Free-trade battle a lopsided affair

By Robert Bragg

Canada's great trade debate certainly isn't a fair fight and maybe that says it all.

On one side: Almost all the forces of capital, wealth, status and station in Canada stand united in favor.

Opposed: Small, infinitely less rich, disunited bands of Canadian nationalism and the likes of David Orchard.

At issue: Canada's economic future and, many suggest, Canada's political and societal sovereignty.

Ostensibly they quarrel over mere pieces of paper — the Canada-U.S. Free Trade Agreement, and the North America Free Trade Agreement.

The 1989 bilateral deal and the proposed 1994 extension to include Mexico pits Orchard's organization, Citizens Concerned About Free Trade (CCAFT), against the bodies such as the high powered Business Council on National Issues (BCNI).

Beneath the acronyms and the acrimony, serious issues are being debated in a lopsided contest that makes David and Goliath seem like an even match.

The BCNI, for instance, describes itself as "composed of the chief executive officers of 150 leading Canadian corporations. With about 1.5 million employees, member companies administer in excess of $1 trillion in assets, and have an annual turnover of approximately $390 billion."

Its members include Gargill Ltd., Bechtel Canada Inc., American Express Canada, Inc., 3M Canada Inc., ITT Canada Ltd., IBM Canada Ltd., Ford Motor Company of Canada Ltd., DuPont Canada Inc, General Electric Canada Inc. and General Motors of Canada Ltd.

The CCAFT, on the other hand, is headed by David Orchard, a fourth generation Saskatchewan farmer and author who sells copies of his book—The Fight for Canada: Four Centuries of Resistance to American Expansionism—out of the back seat of his car.

Orchard's is a solitary, but articulate, voice speaking against the trade deals to small but growing audiences of hundreds as he makes his way across Western Canada. Canadian historian Kenneth McNaught describes him as "heir to an old and honourable Canadian tradition: that of the farmer activist."

As such, Orchard distinguishes himself and his organization from other anti-free trade groups such as Maude Barlow's Council of Canadians and Mel Hurtig's National party.

These groups share with him a rather strident anti-American rhetoric, an anti-free-trade commitment and a strong pro-Canadian nationalism.

But they stop short of sharing a common strategy on how to achieve their goals.

Hurtig, a former publisher and author of The Betrayal of Canada, has gone so far as to form is very own National party to contest the federal election, saying the NDP can't and the Liberals and Tories won't, cancel the FTA or NAFTA.

Barlow, who recently issued Take Back The Nation 2, with co-author Bruce Campbell, takes a less partisan stance than Hurtig and argues for pressuring the parties in the upcoming election to drop the deals as a part of a larger economic nationalist strategy.

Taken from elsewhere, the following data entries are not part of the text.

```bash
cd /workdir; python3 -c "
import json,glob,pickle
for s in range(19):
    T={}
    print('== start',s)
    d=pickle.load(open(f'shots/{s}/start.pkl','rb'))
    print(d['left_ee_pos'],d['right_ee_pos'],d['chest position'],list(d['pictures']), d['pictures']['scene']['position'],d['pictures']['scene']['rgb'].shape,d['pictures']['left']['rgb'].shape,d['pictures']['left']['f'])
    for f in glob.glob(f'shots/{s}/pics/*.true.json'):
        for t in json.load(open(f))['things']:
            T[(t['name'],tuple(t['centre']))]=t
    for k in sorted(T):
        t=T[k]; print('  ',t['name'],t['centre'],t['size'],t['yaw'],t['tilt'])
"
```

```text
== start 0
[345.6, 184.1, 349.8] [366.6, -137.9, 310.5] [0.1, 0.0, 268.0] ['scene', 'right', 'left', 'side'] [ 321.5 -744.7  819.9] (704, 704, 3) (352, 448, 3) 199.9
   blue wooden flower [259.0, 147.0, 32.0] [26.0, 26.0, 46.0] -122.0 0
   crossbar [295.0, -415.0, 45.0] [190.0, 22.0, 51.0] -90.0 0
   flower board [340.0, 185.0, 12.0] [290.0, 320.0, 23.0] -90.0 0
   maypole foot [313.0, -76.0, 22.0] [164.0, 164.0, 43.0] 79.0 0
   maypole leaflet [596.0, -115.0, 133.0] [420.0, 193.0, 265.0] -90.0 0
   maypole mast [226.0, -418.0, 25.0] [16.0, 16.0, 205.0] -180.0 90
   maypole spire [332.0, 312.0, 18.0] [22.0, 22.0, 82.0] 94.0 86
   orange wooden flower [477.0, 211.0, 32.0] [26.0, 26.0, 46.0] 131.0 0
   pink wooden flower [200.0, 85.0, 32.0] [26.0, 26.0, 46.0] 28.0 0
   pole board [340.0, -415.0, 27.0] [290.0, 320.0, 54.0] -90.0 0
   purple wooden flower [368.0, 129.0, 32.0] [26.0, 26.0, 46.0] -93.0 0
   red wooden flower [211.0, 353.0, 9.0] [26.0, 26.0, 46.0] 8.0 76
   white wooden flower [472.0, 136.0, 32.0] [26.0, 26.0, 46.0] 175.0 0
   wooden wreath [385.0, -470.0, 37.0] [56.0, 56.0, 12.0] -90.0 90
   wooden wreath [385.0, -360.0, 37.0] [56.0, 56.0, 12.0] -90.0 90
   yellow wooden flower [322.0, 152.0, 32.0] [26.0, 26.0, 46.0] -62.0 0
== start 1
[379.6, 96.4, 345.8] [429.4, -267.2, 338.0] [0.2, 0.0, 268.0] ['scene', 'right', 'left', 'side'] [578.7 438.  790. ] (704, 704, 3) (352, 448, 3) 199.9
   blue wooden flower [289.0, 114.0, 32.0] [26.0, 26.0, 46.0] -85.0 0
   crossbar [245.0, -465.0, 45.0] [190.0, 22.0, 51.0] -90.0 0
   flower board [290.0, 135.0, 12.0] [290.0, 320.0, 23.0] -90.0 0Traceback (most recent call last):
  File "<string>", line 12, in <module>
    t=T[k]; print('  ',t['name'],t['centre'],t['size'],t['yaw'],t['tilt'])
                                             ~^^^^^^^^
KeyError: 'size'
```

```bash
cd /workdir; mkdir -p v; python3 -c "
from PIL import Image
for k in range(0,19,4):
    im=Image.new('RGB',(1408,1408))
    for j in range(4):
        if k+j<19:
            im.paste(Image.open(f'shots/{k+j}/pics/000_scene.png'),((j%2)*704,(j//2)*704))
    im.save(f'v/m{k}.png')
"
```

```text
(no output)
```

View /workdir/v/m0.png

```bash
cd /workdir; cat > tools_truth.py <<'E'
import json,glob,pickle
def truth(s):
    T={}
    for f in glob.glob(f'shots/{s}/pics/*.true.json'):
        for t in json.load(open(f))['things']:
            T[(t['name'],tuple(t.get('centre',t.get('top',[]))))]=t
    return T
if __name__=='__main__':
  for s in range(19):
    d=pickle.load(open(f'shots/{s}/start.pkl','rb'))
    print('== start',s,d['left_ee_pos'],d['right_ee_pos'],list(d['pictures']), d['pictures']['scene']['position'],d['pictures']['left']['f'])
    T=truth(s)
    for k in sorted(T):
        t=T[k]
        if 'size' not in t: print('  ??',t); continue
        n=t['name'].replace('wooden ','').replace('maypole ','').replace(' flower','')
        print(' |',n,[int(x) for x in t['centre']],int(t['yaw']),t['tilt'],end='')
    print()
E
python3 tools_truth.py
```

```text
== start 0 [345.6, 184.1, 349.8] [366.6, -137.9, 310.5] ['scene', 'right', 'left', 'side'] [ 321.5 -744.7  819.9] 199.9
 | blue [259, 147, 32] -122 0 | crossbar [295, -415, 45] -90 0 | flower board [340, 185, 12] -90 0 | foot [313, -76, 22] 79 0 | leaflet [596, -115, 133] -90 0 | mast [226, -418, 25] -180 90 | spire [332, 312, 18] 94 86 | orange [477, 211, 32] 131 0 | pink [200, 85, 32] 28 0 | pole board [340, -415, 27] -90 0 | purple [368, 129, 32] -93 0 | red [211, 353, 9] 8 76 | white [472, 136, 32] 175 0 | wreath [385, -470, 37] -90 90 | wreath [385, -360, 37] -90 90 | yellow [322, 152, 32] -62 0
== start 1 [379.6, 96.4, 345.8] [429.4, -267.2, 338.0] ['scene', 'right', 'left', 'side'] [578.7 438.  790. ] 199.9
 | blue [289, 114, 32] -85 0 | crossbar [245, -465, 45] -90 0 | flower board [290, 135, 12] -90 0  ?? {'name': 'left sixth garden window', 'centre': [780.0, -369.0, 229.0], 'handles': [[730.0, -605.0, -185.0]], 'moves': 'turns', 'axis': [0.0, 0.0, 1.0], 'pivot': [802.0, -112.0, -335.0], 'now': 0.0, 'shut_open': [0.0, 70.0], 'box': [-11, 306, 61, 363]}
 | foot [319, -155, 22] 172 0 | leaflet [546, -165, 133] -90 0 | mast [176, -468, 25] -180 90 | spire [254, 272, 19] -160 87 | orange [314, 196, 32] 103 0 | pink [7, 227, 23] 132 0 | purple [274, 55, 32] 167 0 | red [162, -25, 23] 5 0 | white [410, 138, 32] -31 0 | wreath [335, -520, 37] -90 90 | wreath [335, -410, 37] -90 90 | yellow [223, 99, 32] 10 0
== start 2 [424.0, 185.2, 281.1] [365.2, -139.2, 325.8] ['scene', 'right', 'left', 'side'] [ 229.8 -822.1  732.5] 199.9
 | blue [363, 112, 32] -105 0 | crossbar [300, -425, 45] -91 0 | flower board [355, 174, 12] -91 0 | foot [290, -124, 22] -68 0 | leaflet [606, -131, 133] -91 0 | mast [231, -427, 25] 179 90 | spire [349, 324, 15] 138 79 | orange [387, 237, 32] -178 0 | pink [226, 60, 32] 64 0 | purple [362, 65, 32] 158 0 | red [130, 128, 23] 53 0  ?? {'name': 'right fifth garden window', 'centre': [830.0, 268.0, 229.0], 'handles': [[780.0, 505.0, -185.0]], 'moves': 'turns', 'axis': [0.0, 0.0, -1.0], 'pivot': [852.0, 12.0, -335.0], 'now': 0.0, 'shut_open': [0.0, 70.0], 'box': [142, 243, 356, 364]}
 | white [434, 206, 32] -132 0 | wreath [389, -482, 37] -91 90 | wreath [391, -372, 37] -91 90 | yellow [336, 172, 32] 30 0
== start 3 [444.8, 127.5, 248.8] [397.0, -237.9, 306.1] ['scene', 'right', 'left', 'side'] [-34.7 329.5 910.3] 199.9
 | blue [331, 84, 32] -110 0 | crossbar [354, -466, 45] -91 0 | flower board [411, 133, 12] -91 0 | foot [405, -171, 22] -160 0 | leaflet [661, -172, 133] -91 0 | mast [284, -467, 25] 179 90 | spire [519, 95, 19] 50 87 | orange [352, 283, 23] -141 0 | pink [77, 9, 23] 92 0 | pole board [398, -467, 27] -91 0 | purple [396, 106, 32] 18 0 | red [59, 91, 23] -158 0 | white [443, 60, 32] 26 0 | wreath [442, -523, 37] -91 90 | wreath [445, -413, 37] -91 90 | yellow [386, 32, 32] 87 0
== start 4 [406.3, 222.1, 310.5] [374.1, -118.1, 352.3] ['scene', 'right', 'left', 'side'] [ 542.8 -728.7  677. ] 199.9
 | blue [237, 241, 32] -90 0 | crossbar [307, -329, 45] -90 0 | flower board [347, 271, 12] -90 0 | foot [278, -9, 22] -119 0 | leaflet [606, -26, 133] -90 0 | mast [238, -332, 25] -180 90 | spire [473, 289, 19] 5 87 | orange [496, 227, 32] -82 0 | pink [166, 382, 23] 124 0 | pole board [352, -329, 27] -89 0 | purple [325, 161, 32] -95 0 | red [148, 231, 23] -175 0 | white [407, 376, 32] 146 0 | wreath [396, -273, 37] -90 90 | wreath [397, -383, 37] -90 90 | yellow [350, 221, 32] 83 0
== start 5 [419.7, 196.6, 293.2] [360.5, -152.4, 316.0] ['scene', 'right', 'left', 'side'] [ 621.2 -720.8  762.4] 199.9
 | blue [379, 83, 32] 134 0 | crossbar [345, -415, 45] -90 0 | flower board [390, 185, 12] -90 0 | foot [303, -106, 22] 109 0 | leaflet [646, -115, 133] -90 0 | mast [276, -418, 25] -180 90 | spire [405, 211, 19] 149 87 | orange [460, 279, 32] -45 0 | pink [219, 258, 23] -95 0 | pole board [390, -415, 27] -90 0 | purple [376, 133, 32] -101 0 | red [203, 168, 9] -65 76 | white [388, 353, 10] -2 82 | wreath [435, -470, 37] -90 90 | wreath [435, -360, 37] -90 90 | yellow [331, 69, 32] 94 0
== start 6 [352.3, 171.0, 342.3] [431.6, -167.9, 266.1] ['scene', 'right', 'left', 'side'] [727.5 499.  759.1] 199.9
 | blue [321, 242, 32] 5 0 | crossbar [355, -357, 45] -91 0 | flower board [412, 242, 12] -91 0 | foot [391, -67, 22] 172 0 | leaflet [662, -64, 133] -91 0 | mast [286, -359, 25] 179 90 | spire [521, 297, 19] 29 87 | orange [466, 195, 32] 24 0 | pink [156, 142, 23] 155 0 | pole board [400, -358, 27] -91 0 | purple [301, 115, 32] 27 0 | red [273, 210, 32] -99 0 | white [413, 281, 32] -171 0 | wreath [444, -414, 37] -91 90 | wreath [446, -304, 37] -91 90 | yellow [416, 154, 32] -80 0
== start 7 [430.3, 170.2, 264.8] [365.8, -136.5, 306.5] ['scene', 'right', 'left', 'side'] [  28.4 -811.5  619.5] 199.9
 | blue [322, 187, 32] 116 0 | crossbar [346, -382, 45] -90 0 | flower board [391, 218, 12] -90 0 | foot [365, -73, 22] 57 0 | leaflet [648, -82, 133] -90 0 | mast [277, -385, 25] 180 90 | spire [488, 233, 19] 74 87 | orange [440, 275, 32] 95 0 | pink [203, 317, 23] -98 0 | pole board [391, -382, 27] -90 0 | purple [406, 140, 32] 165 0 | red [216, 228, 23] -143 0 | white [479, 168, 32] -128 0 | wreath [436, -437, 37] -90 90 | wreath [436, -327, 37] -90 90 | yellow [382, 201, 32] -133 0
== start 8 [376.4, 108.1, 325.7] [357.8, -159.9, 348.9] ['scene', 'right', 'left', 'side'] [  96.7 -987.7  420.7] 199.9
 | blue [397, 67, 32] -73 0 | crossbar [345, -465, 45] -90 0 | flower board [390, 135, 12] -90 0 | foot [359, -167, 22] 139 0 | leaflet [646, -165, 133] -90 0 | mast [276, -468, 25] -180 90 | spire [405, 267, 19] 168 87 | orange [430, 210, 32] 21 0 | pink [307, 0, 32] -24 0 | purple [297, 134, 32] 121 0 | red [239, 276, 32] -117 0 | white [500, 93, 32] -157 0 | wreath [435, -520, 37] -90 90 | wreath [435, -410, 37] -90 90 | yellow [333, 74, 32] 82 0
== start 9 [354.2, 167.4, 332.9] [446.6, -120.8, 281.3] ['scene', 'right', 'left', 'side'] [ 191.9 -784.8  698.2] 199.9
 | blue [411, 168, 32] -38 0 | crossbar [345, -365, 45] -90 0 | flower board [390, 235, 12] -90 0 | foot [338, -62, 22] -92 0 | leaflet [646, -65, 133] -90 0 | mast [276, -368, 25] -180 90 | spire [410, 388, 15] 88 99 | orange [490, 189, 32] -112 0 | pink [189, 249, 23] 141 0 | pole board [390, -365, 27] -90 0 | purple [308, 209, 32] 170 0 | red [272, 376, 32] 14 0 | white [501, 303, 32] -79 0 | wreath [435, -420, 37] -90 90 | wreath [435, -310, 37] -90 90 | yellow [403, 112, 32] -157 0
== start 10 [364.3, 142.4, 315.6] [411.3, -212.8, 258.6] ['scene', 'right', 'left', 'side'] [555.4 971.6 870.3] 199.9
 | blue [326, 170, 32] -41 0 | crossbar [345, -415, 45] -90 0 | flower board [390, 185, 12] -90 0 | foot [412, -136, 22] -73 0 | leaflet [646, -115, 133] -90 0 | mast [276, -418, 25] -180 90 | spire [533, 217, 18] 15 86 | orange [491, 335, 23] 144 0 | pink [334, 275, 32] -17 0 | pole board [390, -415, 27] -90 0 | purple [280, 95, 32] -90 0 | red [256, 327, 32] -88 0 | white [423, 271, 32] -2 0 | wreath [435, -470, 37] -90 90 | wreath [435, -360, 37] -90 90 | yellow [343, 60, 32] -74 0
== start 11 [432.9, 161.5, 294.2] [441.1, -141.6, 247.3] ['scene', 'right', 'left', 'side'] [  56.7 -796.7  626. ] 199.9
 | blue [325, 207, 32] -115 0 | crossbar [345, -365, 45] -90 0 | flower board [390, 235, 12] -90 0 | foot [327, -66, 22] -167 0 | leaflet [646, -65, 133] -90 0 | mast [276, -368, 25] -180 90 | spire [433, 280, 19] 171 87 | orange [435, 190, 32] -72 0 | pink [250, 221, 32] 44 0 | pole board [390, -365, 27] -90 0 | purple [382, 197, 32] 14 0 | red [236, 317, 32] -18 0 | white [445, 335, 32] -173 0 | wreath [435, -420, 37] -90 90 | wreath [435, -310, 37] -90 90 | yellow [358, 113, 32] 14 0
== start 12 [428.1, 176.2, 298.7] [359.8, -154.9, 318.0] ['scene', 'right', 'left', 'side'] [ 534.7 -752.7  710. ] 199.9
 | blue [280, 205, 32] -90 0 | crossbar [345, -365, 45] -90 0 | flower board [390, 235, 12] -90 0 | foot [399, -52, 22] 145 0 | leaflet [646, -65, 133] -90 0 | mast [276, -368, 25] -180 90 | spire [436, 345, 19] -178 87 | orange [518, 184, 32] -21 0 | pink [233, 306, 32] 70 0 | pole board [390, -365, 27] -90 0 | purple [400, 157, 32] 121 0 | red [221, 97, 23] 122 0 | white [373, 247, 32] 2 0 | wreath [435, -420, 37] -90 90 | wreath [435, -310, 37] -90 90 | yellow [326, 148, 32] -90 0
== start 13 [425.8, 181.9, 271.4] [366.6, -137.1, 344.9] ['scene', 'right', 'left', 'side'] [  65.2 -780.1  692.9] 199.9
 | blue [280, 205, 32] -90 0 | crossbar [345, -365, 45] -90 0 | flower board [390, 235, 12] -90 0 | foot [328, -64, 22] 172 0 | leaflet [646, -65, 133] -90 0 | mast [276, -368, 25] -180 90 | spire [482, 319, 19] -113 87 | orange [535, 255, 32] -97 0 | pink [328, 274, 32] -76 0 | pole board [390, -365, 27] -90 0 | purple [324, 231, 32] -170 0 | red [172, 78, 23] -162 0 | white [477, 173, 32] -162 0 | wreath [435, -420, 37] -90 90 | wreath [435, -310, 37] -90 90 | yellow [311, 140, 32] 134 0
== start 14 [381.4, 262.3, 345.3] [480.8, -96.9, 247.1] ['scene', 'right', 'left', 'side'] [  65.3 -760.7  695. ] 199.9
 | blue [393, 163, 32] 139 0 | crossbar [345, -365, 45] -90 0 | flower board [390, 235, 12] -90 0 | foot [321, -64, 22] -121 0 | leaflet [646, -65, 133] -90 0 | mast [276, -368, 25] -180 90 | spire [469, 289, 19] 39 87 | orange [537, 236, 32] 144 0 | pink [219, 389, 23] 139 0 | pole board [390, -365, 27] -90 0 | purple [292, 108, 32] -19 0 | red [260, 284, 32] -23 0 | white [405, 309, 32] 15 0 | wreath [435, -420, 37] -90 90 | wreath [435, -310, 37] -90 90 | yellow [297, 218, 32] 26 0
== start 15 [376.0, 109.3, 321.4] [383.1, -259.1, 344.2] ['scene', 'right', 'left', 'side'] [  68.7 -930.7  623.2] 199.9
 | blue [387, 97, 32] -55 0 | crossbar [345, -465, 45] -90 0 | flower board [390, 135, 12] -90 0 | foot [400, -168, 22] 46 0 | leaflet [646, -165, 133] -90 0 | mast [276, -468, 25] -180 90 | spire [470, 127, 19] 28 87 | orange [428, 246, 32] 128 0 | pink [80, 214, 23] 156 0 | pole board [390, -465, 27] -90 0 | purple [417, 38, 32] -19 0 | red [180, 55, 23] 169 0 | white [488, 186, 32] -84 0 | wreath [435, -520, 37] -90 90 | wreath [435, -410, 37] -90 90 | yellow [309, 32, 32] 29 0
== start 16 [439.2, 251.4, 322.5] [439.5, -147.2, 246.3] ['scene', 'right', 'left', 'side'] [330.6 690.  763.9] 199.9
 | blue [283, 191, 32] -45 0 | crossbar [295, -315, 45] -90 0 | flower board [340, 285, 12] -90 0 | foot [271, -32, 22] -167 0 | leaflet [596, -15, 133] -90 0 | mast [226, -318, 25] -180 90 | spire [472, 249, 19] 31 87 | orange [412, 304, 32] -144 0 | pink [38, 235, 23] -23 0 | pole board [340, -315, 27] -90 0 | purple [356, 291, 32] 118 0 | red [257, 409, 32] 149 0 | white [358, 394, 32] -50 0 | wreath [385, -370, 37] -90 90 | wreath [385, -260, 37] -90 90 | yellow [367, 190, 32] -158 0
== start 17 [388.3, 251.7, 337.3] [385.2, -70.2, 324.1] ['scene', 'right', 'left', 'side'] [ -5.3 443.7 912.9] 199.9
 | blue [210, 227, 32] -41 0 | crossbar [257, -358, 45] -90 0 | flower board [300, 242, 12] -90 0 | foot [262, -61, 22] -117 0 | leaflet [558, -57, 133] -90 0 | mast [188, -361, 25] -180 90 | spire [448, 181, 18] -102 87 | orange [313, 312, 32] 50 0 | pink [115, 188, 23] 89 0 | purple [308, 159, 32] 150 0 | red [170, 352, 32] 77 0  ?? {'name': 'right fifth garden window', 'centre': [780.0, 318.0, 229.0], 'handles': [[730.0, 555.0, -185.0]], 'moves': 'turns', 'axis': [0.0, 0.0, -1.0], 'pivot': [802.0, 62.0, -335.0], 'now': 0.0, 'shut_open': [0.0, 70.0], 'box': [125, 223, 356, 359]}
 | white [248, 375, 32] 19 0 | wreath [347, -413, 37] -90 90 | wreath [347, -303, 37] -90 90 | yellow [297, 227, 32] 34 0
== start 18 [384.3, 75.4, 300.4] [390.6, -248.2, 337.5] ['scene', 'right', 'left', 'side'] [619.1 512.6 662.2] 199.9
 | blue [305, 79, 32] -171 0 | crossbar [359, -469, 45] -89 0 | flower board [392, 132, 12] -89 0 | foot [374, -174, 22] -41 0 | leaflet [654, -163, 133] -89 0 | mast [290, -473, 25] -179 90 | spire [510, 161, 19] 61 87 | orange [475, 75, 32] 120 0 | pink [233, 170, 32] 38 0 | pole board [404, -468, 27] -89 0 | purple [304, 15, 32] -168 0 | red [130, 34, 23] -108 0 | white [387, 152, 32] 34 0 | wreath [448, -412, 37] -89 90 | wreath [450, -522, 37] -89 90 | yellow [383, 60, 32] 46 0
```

But Barlow undermines her own credibility by accusing pro-trade advocates of the next best thing to treason and suggesting a conspiracy exists to dismantle the country and sell it to the highest (American) bidder.

Orchard eschews conspiracy theories and sticks to history to make his arguments, which amount to a defence of the nation against a longstanding sense of manifest destiny, emanating from the United States, that Canada is merely an extension of the American empire.

In echoing Sir John A. Macdonald and D'Arcy McGee, Orchard argues that economic domination , as explicitly set up in what he calls the "Forced Trade Agreement," will surely lead to political domination unless it's repealed. In its place Canada and the U.S would revert to trade rules spelled out under the General Agreements on Tarriffs and Trade.

The key to making that happen, he argues, is not to vote National party but to persuade the party which has the best chance of winning the next federal election — the Liberals — to agree, before the vote, to cancel the deal and go back to GATT rules. His group wants 100,000 letters mailed to Jean Chretien before the fall election, calling for the repeal of the FTA. At the moment the Liberals are only committed to renegotiation not cancellation.

Meanwhile, the pro-FTA, pro-NAFTA arguments appear daily in a plethora of background studies, papers, newspaper articles, speeches, and press conferences, and the battle is joined.

In an uncanny way this trade debate mimics in miniature the long struggle of a small nation to avoid being absorbed, conquered or otherwise obliterated by vastly stronger, better equipped, much larger neighbour.

Orchard is firmly in this tradition, but is he the last of an endangered species?